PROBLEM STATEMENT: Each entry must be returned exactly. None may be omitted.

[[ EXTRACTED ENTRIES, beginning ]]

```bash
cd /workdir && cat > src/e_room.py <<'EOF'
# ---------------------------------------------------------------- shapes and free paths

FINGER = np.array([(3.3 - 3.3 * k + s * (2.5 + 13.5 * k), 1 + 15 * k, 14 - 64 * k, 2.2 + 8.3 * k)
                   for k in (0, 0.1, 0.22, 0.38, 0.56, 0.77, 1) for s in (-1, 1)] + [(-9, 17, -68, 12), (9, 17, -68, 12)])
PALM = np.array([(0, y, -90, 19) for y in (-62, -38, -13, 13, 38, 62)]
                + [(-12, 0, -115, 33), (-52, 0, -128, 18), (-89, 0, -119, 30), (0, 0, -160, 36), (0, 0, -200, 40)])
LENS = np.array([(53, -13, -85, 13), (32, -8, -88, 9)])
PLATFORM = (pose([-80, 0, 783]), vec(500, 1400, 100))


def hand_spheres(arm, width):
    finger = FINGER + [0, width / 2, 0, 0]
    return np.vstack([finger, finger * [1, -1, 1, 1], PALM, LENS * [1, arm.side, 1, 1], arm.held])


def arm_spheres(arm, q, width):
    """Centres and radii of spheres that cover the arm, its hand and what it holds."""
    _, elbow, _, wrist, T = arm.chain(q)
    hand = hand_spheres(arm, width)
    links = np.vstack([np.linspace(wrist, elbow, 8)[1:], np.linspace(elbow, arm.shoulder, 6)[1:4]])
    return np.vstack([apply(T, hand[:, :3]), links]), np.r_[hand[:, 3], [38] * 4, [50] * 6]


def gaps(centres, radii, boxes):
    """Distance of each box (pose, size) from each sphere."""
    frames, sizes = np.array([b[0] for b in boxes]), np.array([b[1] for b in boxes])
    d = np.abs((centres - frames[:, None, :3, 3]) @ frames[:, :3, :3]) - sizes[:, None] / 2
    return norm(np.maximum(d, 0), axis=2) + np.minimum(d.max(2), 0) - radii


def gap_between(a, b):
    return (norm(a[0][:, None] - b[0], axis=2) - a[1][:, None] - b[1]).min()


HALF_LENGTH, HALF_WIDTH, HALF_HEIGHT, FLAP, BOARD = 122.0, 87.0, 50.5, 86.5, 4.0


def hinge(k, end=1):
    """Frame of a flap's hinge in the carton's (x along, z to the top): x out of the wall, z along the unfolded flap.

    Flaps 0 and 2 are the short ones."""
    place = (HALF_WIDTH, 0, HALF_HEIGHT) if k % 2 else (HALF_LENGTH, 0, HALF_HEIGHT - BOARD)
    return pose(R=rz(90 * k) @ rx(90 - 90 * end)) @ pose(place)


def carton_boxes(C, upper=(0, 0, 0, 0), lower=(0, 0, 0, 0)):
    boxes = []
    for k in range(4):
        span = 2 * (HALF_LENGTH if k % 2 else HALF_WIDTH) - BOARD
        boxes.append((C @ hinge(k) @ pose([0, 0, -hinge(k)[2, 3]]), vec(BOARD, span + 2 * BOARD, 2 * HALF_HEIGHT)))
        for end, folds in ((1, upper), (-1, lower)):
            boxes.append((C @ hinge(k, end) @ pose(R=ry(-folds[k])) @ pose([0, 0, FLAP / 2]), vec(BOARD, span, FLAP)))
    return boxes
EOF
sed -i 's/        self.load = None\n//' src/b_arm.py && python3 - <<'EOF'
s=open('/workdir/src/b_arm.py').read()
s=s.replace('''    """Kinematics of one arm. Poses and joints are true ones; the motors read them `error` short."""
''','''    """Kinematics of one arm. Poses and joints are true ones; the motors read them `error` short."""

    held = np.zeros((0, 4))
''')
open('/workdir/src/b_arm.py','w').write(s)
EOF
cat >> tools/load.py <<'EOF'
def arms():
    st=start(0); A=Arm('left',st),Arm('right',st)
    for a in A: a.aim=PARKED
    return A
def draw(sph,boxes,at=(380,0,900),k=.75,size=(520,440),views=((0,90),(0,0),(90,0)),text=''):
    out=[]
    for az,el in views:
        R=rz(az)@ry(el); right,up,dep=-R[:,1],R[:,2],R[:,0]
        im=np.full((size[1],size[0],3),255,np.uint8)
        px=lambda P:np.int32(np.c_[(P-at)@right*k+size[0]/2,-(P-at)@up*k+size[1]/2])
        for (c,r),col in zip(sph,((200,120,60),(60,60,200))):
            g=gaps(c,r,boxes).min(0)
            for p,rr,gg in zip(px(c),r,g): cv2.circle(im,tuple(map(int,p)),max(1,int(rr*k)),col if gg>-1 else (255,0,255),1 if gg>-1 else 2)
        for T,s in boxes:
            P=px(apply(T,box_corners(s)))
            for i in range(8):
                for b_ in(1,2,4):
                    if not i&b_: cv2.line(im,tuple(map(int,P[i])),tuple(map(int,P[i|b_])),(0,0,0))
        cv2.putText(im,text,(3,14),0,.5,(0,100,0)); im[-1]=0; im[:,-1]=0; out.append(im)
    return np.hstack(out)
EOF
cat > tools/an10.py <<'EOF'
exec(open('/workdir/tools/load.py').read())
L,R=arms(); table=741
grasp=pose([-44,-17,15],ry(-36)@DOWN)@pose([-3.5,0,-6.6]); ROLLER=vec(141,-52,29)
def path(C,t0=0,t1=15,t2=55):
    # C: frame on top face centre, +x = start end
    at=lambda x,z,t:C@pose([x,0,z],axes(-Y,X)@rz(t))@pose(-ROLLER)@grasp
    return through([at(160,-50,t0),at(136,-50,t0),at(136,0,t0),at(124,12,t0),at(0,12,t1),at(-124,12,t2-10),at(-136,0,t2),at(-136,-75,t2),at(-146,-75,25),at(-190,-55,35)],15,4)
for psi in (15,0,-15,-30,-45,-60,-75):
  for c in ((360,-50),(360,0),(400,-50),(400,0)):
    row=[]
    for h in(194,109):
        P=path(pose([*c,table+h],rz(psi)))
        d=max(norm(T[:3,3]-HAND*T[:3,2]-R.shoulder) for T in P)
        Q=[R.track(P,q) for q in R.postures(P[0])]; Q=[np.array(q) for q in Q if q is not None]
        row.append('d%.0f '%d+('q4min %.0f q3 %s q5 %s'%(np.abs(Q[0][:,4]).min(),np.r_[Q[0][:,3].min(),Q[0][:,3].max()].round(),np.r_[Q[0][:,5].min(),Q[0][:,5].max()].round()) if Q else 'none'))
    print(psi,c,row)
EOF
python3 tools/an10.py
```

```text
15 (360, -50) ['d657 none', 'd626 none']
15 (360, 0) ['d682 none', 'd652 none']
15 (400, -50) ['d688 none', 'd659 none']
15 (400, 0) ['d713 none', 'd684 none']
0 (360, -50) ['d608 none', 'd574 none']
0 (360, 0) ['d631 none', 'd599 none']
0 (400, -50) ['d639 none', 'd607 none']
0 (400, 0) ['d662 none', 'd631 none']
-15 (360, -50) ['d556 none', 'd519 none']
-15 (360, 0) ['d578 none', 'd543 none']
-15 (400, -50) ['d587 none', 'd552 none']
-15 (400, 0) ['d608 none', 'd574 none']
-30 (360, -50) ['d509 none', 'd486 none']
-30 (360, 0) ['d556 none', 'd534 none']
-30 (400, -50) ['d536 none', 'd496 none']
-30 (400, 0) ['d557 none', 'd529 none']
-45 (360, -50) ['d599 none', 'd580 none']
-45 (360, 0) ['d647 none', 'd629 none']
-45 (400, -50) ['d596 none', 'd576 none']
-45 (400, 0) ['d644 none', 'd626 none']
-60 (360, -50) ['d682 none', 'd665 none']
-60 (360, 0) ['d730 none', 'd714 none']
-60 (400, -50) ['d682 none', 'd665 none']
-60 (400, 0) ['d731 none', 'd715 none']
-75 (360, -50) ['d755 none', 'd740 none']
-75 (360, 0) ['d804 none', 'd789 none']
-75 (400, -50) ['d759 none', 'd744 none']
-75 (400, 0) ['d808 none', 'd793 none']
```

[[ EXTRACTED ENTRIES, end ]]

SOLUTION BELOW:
```bash
cd /workdir && cat > src/e_room.py <<'EOF'
# ---------------------------------------------------------------- shapes and free paths

FINGER = np.array([(3.3 - 3.3 * k + s * (2.5 + 13.5 * k), 1 + 15 * k, 14 - 64 * k, 2.2 + 8.3 * k)
                   for k in (0, 0.1, 0.22, 0.38, 0.56, 0.77, 1) for s in (-1, 1)] + [(-9, 17, -68, 12), (9, 17, -68, 12)])
PALM = np.array([(0, y, -90, 19) for y in (-62, -38, -13, 13, 38, 62)]
                + [(-12, 0, -115, 33), (-52, 0, -128, 18), (-89, 0, -119, 30), (0, 0, -160, 36), (0, 0, -200, 40)])
LENS = np.array([(53, -13, -85, 13), (32, -8, -88, 9)])
PLATFORM = (pose([-80, 0, 783]), vec(500, 1400, 100))


def hand_spheres(arm, width):
    finger = FINGER + [0, width / 2, 0, 0]
    return np.vstack([finger, finger * [1, -1, 1, 1], PALM, LENS * [1, arm.side, 1, 1], arm.held])


def arm_spheres(arm, q, width):
    """Centres and radii of spheres that cover the arm, its hand and what it holds."""
    _, elbow, _, wrist, T = arm.chain(q)
    hand = hand_spheres(arm, width)
    links = np.vstack([np.linspace(wrist, elbow, 8)[1:], np.linspace(elbow, arm.shoulder, 6)[1:4]])
    return np.vstack([apply(T, hand[:, :3]), links]), np.r_[hand[:, 3], [38] * 4, [50] * 6]


def gaps(centres, radii, boxes):
    """Distance of each box (pose, size) from each sphere."""
    frames, sizes = np.array([b[0] for b in boxes]), np.array([b[1] for b in boxes])
    d = np.abs((centres - frames[:, None, :3, 3]) @ frames[:, :3, :3]) - sizes[:, None] / 2
    return norm(np.maximum(d, 0), axis=2) + np.minimum(d.max(2), 0) - radii


def gap_between(a, b):
    return (norm(a[0][:, None] - b[0], axis=2) - a[1][:, None] - b[1]).min()


HALF_LENGTH, HALF_WIDTH, HALF_HEIGHT, FLAP, BOARD = 122.0, 87.0, 50.5, 86.5, 4.0


def hinge(k, end=1):
    """Frame of a flap's hinge in the carton's (x along, z to the top): x out of the wall, z along the unfolded flap.

    Flaps 0 and 2 are the short ones."""
    place = (HALF_WIDTH, 0, HALF_HEIGHT) if k % 2 else (HALF_LENGTH, 0, HALF_HEIGHT - BOARD)
    return pose(R=rz(90 * k) @ rx(90 - 90 * end)) @ pose(place)


def carton_boxes(C, upper=(0, 0, 0, 0), lower=(0, 0, 0, 0)):
    boxes = []
    for k in range(4):
        span = 2 * (HALF_LENGTH if k % 2 else HALF_WIDTH) - BOARD
        boxes.append((C @ hinge(k) @ pose([0, 0, -hinge(k)[2, 3]]), vec(BOARD, span + 2 * BOARD, 2 * HALF_HEIGHT)))
        for end, folds in ((1, upper), (-1, lower)):
            boxes.append((C @ hinge(k, end) @ pose(R=ry(-folds[k])) @ pose([0, 0, FLAP / 2]), vec(BOARD, span, FLAP)))
    return boxes
EOF
sed -i 's/        self.load = None\n//' src/b_arm.py && python3 - <<'EOF'
s=open('/workdir/src/b_arm.py').read()
s=s.replace('''    """Kinematics of one arm. Poses and joints are true ones; the motors read them `error` short."""
''','''    """Kinematics of one arm. Poses and joints are true ones; the motors read them `error` short."""

    held = np.zeros((0, 4))
''')
open('/workdir/src/b_arm.py','w').write(s)
EOF
cat >> tools/load.py <<'EOF'
def arms():
    st=start(0); A=Arm('left',st),Arm('right',st)
    for a in A: a.aim=PARKED
    return A
def draw(sph,boxes,at=(380,0,900),k=.75,size=(520,440),views=((0,90),(0,0),(90,0)),text=''):
    out=[]
    for az,el in views:
        R=rz(az)@ry(el); right,up,dep=-R[:,1],R[:,2],R[:,0]
        im=np.full((size[1],size[0],3),255,np.uint8)
        px=lambda P:np.int32(np.c_[(P-at)@right*k+size[0]/2,-(P-at)@up*k+size[1]/2])
        for (c,r),col in zip(sph,((200,120,60),(60,60,200))):
            g=gaps(c,r,boxes).min(0)
            for p,rr,gg in zip(px(c),r,g): cv2.circle(im,tuple(map(int,p)),max(1,int(rr*k)),col if gg>-1 else (255,0,255),1 if gg>-1 else 2)
        for T,s in boxes:
            P=px(apply(T,box_corners(s)))
            for i in range(8):
                for b_ in(1,2,4):
                    if not i&b_: cv2.line(im,tuple(map(int,P[i])),tuple(map(int,P[i|b_])),(0,0,0))
        cv2.putText(im,text,(3,14),0,.5,(0,100,0)); im[-1]=0; im[:,-1]=0; out.append(im)
    return np.hstack(out)
EOF
cat > tools/an10.py <<'EOF'
exec(open('/workdir/tools/load.py').read())
L,R=arms(); table=741
grasp=pose([-44,-17,15],ry(-36)@DOWN)@pose([-3.5,0,-6.6]); ROLLER=vec(141,-52,29)
def path(C,t0=0,t1=15,t2=55):
    # C: frame on top face centre, +x = start end
    at=lambda x,z,t:C@pose([x,0,z],axes(-Y,X)@rz(t))@pose(-ROLLER)@grasp
    return through([at(160,-50,t0),at(136,-50,t0),at(136,0,t0),at(124,12,t0),at(0,12,t1),at(-124,12,t2-10),at(-136,0,t2),at(-136,-75,t2),at(-146,-75,25),at(-190,-55,35)],15,4)
for psi in (15,0,-15,-30,-45,-60,-75):
  for c in ((360,-50),(360,0),(400,-50),(400,0)):
    row=[]
    for h in(194,109):
        P=path(pose([*c,table+h],rz(psi)))
        d=max(norm(T[:3,3]-HAND*T[:3,2]-R.shoulder) for T in P)
        Q=[R.track(P,q) for q in R.postures(P[0])]; Q=[np.array(q) for q in Q if q is not None]
        row.append('d%.0f '%d+('q4min %.0f q3 %s q5 %s'%(np.abs(Q[0][:,4]).min(),np.r_[Q[0][:,3].min(),Q[0][:,3].max()].round(),np.r_[Q[0][:,5].min(),Q[0][:,5].max()].round()) if Q else 'none'))
    print(psi,c,row)
EOF
python3 tools/an10.py
```

```text
15 (360, -50) ['d657 none', 'd626 none']
15 (360, 0) ['d682 none', 'd652 none']
15 (400, -50) ['d688 none', 'd659 none']
15 (400, 0) ['d713 none', 'd684 none']
0 (360, -50) ['d608 none', 'd574 none']
0 (360, 0) ['d631 none', 'd599 none']
0 (400, -50) ['d639 none', 'd607 none']
0 (400, 0) ['d662 none', 'd631 none']
-15 (360, -50) ['d556 none', 'd519 none']
-15 (360, 0) ['d578 none', 'd543 none']
-15 (400, -50) ['d587 none', 'd552 none']
-15 (400, 0) ['d608 none', 'd574 none']
-30 (360, -50) ['d509 none', 'd486 none']
-30 (360, 0) ['d556 none', 'd534 none']
-30 (400, -50) ['d536 none', 'd496 none']
-30 (400, 0) ['d557 none', 'd529 none']
-45 (360, -50) ['d599 none', 'd580 none']
-45 (360, 0) ['d647 none', 'd629 none']
-45 (400, -50) ['d596 none', 'd576 none']
-45 (400, 0) ['d644 none', 'd626 none']
-60 (360, -50) ['d682 none', 'd665 none']
-60 (360, 0) ['d730 none', 'd714 none']
-60 (400, -50) ['d682 none', 'd665 none']
-60 (400, 0) ['d731 none', 'd715 none']
-75 (360, -50) ['d755 none', 'd740 none']
-75 (360, 0) ['d804 none', 'd789 none']
-75 (400, -50) ['d759 none', 'd744 none']
-75 (400, 0) ['d808 none', 'd793 none']
```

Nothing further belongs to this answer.